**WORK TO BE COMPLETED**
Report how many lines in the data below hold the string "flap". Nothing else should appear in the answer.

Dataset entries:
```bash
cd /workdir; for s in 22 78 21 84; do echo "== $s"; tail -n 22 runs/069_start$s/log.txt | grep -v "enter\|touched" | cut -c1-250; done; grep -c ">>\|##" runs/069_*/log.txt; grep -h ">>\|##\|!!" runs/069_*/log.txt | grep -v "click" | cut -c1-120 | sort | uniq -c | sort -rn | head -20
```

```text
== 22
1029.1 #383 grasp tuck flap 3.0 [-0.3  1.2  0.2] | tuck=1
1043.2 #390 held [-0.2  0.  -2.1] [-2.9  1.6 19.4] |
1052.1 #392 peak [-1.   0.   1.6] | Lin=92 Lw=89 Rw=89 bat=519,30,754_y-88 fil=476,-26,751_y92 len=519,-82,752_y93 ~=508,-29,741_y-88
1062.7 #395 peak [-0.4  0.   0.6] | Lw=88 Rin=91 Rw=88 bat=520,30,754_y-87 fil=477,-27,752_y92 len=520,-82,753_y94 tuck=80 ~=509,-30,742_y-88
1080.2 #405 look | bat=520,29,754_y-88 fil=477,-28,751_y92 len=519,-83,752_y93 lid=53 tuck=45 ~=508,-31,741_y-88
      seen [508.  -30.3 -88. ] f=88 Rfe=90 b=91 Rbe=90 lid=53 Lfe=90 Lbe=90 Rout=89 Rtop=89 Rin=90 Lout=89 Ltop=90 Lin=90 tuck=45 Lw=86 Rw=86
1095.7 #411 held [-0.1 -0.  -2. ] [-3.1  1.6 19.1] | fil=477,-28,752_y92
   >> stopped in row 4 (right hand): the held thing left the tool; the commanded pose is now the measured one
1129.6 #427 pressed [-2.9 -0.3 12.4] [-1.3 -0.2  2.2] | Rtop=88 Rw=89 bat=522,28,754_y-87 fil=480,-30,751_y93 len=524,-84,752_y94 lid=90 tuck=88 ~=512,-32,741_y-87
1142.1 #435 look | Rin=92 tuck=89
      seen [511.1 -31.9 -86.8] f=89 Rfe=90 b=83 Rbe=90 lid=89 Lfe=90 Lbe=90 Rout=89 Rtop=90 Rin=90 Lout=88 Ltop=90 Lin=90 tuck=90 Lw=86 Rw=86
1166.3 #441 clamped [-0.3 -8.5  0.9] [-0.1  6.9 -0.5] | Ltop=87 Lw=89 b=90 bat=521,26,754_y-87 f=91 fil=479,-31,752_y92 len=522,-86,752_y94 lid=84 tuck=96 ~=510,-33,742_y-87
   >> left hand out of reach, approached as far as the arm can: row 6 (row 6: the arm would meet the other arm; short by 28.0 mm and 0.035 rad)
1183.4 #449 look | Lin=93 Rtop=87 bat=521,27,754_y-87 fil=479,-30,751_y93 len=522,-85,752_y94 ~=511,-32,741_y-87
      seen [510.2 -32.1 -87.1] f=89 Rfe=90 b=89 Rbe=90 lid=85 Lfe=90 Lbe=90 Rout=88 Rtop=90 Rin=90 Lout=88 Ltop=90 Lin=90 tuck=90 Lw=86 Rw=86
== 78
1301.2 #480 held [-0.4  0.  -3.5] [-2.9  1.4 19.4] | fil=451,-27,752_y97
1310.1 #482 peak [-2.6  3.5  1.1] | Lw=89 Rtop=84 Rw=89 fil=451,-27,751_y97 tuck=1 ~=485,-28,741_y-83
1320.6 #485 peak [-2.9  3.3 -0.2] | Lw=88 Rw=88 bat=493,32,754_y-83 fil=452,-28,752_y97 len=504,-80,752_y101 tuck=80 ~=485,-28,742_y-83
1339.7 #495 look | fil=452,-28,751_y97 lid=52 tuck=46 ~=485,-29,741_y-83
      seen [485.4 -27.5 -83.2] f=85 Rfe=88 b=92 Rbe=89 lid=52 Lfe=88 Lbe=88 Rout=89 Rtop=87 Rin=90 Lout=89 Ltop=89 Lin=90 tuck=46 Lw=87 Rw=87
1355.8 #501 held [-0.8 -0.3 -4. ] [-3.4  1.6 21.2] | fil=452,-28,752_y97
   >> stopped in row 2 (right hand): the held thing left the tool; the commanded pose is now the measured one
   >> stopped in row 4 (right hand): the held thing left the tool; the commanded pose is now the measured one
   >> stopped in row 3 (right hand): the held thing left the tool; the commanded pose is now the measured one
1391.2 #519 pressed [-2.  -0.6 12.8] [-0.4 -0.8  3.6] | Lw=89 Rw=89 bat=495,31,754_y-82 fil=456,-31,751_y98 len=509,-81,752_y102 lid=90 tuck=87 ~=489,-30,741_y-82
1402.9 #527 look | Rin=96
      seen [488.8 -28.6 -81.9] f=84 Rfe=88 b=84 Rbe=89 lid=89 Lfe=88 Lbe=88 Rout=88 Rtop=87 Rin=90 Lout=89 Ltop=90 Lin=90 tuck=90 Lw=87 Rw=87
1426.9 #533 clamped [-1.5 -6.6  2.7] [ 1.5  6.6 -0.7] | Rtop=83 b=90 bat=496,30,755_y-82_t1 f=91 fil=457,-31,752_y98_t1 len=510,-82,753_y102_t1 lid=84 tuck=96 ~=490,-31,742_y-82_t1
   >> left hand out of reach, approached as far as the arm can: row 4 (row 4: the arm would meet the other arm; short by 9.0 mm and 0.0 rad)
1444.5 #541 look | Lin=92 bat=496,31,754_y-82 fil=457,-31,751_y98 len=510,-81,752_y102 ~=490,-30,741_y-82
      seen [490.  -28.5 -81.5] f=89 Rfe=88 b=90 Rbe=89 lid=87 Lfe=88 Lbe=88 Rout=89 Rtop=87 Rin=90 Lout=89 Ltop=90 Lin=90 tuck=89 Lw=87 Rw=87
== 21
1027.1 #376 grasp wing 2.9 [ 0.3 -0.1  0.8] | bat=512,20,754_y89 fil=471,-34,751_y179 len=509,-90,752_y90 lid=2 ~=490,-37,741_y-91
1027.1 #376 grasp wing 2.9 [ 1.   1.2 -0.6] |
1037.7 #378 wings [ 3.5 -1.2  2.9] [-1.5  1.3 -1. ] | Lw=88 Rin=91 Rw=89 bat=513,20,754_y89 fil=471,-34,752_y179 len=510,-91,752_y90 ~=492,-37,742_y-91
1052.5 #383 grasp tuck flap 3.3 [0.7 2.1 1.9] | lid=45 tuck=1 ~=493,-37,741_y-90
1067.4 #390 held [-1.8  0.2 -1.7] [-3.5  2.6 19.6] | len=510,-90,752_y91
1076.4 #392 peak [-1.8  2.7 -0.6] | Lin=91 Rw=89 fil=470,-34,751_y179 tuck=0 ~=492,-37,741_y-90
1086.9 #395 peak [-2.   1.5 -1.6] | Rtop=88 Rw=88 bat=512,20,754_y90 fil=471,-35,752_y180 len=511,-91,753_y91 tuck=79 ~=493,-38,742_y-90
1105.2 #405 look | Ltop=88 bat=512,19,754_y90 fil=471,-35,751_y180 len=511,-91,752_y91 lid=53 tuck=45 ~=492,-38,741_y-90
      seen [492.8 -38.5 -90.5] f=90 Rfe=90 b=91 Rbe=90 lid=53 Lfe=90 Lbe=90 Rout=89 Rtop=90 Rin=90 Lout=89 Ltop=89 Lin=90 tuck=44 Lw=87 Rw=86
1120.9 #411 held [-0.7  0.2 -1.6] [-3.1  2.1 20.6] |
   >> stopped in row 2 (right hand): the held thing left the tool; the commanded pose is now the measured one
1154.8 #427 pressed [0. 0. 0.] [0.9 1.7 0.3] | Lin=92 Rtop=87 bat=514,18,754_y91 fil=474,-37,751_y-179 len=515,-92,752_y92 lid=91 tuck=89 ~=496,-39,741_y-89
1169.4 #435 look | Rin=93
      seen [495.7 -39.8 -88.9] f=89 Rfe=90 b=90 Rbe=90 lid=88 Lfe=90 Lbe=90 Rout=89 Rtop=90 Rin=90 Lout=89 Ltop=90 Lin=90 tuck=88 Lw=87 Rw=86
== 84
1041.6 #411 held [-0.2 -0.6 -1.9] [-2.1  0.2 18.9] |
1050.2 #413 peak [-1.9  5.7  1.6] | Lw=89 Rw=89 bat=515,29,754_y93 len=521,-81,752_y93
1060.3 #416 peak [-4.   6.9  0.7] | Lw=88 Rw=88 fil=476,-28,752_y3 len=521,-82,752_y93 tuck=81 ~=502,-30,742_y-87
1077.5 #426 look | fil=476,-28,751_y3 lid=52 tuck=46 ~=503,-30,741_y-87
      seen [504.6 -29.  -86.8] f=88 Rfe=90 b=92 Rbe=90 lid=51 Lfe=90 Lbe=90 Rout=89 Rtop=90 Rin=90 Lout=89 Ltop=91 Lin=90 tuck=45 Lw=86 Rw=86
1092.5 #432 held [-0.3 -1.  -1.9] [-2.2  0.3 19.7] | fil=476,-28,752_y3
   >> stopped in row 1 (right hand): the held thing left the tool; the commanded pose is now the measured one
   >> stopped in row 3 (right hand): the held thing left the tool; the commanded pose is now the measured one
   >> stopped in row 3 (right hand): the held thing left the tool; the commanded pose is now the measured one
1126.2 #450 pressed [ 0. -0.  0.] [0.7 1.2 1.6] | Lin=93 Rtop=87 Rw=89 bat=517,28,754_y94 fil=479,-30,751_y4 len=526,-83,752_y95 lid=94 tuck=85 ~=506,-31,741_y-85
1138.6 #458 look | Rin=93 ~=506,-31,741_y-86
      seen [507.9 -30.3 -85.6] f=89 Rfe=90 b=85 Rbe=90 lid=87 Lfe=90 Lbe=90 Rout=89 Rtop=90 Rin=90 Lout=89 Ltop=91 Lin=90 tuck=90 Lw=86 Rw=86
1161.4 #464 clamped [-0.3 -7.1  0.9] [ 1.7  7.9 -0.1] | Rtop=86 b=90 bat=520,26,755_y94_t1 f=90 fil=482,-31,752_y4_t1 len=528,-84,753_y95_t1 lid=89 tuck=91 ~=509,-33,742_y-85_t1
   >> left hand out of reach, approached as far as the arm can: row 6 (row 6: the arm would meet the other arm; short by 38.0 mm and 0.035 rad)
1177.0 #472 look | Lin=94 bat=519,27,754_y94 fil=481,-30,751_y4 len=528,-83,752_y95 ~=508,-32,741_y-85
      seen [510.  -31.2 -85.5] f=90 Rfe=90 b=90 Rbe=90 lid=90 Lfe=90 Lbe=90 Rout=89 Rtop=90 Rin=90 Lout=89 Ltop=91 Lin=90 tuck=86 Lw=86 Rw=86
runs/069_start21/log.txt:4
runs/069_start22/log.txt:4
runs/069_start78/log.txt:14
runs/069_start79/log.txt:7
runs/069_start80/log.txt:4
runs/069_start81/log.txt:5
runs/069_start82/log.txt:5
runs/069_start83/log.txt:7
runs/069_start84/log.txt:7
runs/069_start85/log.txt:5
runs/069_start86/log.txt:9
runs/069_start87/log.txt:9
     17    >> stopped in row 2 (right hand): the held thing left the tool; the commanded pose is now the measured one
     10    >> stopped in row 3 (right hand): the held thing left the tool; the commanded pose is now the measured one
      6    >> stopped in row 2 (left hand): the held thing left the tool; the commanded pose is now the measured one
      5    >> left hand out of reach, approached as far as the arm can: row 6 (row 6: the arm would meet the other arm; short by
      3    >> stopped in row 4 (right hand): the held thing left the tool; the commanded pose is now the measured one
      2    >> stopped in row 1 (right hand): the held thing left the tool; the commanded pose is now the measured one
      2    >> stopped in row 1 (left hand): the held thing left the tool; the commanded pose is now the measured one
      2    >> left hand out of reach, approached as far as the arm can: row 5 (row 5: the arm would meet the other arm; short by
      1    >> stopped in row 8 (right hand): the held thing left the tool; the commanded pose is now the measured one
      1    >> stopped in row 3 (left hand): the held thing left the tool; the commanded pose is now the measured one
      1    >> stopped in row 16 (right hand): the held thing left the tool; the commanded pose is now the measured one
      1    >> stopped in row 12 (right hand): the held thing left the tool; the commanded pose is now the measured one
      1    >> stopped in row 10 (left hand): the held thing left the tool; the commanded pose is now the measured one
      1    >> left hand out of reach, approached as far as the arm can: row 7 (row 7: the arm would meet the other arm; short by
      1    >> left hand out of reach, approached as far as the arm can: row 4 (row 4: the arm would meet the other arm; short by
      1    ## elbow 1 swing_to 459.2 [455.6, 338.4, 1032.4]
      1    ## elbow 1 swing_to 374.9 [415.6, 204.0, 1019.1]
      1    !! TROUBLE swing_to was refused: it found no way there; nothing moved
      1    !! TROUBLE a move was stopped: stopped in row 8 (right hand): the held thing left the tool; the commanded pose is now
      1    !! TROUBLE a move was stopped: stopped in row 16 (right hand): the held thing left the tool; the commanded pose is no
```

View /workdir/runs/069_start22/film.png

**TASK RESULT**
2